US officials said that Commerzbank has agreed to pay US$1.45bn to settle criminal charges that it concealed transactions with Iran and Sudan and conspired with camera-maker Olympus in a major accounting fraud.
Germany’s second-largest had German bank admitted and accepted responsibility for illegal conduct under US sanctions and bank secrecy laws, the Justice Department announced.
Prosecutors said over the period 2002 to 2008, Commerzbank systematically processed transactions with Iranian and Sudanese entities in violation of US sanctions. Bank staff ignored warnings that the transactions were problematic as well as advice from auditors to alert US staff.

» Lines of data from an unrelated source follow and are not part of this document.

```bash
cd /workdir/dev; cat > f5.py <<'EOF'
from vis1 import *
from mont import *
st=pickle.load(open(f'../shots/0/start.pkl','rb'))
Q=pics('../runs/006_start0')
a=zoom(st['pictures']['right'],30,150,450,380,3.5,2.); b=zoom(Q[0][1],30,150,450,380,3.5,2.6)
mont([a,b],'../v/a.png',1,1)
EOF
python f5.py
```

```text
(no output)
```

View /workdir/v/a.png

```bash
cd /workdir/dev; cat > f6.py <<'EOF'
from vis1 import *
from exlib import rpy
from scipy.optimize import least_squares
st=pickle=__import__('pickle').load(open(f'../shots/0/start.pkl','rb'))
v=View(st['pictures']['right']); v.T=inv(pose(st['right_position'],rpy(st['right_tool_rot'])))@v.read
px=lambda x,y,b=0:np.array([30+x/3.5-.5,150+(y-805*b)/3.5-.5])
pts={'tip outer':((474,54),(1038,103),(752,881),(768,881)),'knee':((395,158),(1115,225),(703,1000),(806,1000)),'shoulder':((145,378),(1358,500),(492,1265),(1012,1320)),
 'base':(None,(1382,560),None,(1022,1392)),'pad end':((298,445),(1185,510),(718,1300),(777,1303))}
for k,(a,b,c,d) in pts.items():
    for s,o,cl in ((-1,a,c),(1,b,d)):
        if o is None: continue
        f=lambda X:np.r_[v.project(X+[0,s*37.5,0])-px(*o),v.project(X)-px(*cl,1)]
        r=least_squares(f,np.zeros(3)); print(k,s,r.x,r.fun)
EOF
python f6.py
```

Commerzbank stripped out information identifying sanctioned parties for some 60,000 transactions totalling US$253bn involving the two countries, the New York Department of Financial Services (DFS) stated.
The bank also made loans and handled transfers for Olympus, helping the company to hide hundreds of millions of dollars’ worth of losses in violation of the US Bank Secrecy Act and anti-money laundering rules.
“Commerzbank committed these crimes, even though managers inside the bank raised red flags about its sanctions-violating practices,” said assistant attorney general Leslie Caldwell.
“Financial institutions must heed this message: banks that operate in the United States must comply with our laws, and banks that ignore the warnings of those charged with compliance will pay a very steep price.”
In the Olympus case, Commerzbank loaned money to off-balance-sheet entities created by the company to disguise losses. Commerzbank transacted more than US$1.6bn through its New York division to further the fraud, said the Justice Department.
In September 2012, Olympus and three senior executives pled guilty in Japan to inflating the company’s profits by about US$1.7bn. As with the sanctioned transactions, some Commerzbank officials wrote expressing their concerns that the work on behalf of Olympus was illegal, but those concerns went unheeded.
Commerzbank said that the bank would take a further €338m charge in addition to prior provisions.
“We take these violations very seriously and deeply regret the actions that led to these announcements,” said its chief executive (CEO), Martin Blessing. “We have made, and will continue to make, changes to our systems, training and personnel to address the deficiencies identified by US and New York authorities.”